US Republican aspirant Newt Gingrich has conditioned his support for any Muslim presidential candidate on rejection of Islamic Shari`ah, theWall Street Journal reported.
“It would depend entirely on whether they would commit in public to give up Shari`ah,” Gingrich said Tuesday to an audience member at a town hall campaign stop.
“I am totally opposed to Shari`ah law.”
Gingrich, a former House speaker who seeks to challenge President Barack Obama in this year’s election, has a history of anti-Islam slurs.
In July 2010, Gingrich said that he sees Islamic Shari`ah as a mortal threat to theUnited States.
He also believes in the theory that advocates of Shari`ah are radical Islamists.
Shari`ah has come under scrutiny recently in the US, with right-wing campaigners and politicians questioning its role and operating system.
Lawmakers in at least 15 states have introduced proposals forbidding local judges from considering Shari`ah when rendering verdicts on issues of divorces and marital disputes.
In Islam, Shari`ah govern issues in Muslims’ lives from daily prayers to fasting and from to inheritance and marital cases to financial disputes.
The Islamic rulings, however, do not apply on non-Muslims, even if in a dispute with non-Muslims.
Mortal Threat
Gingrich repeated his claim that Islamic Shari`ah was a mortal threat to the US.
“A truly modern person who happened to worship Allah would not be a threat,” he said.

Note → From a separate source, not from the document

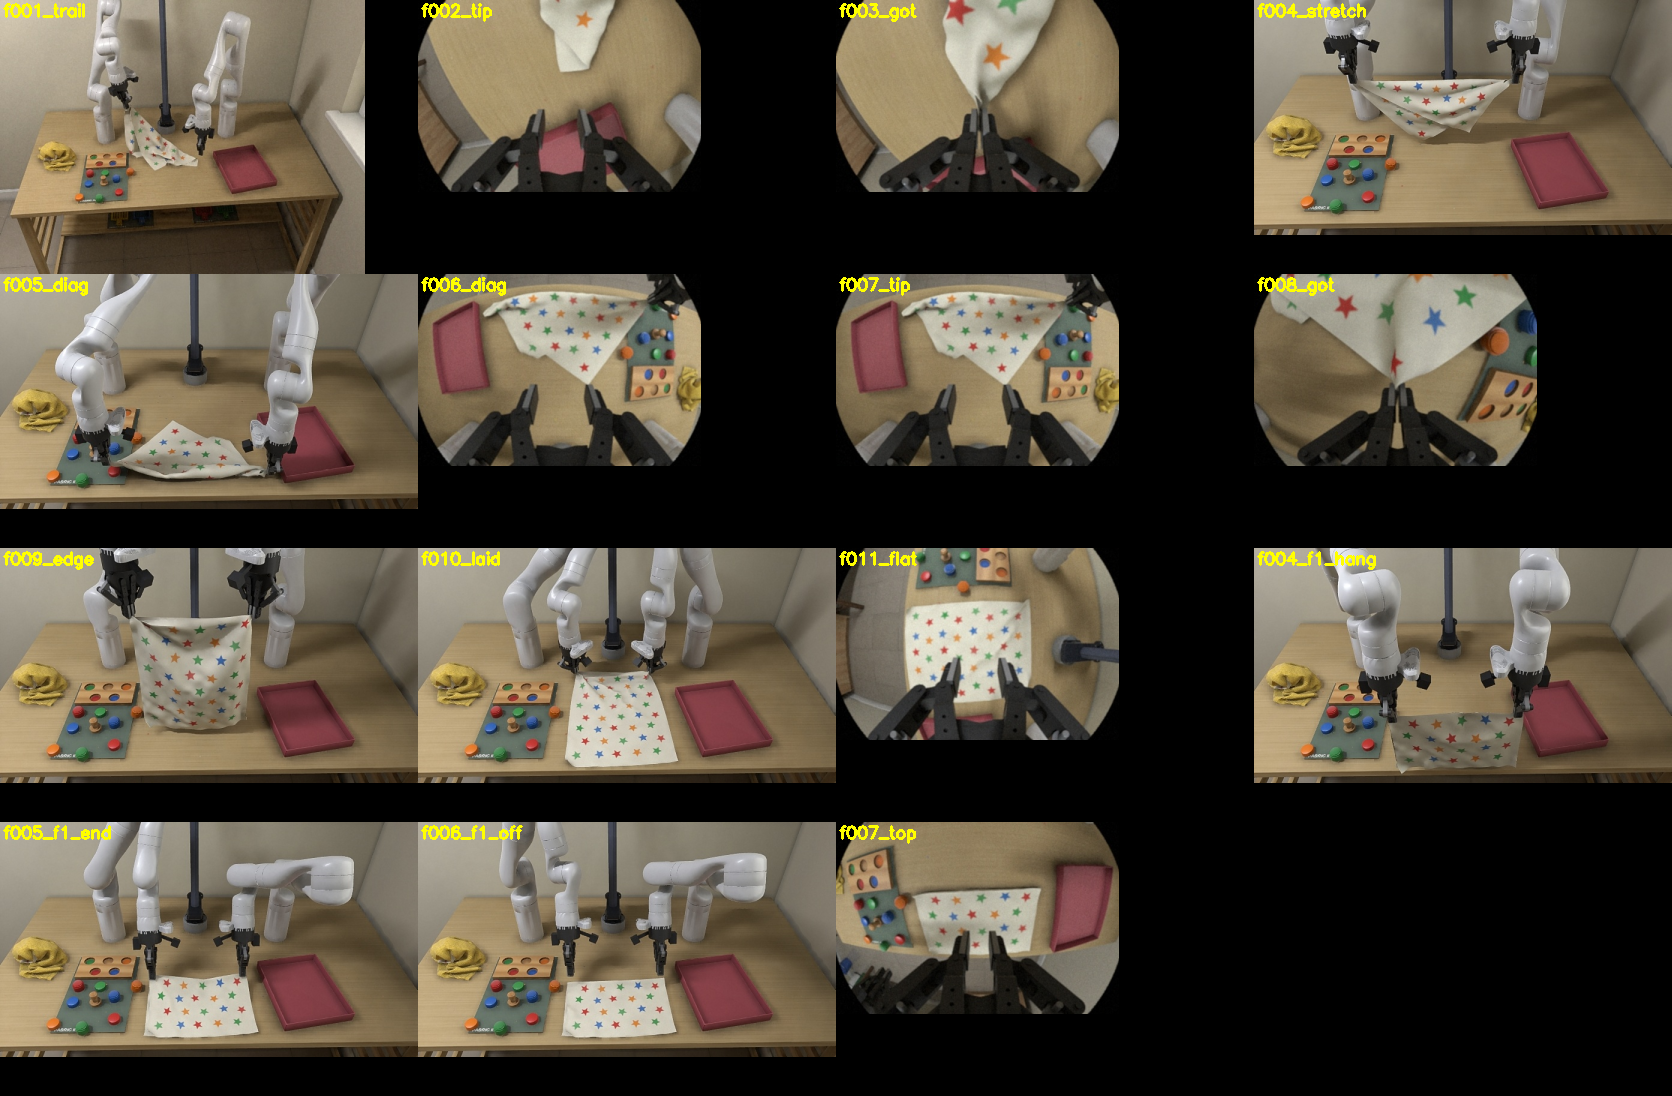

“A person who belonged to any kind of belief in Shari`ah, any kind of effort to impose that on the rest of us, would be a mortal threat.”
Gingrich had once called for a ban on all mosques near Ground Zero “so long as there are no churches or synagogues in Saudi Arabia.”
In 2010, Gingrich and his wife produced and narrated a film, “America at Risk”, about what they say the threat of “radical Islam”.
In the film, they discuss what they say the danger of terrorism and Shari`ah against a lurid background of terrorist bombings, bloody victims, wailing sirens and chanting Muslim crowds.
Gingrich’s anti-Islam slurs are not the first by Republican presidential aspirants.
Republican aspirant Rick Santorum had described Islamic Shari`ah as “an existential threat” to America.
Former candidate Herman Cain had also said that he would not appoint a Muslim in his administration.
Cain, who withdrew from the race for the White House, later modified his position by calling for an unconstitutional “loyalty” oath for Muslim appointees.
US Muslims have been sensing a growing hostility following a hearing presented by Republican representative Peter King on what he described as “radicalization” of US Muslims.
Recently, a Republican Missouri lawmaker described Islam as a disease like polio while another Alaska Rep. branded Muslims as ‘occupiers’ of American neighborhoods.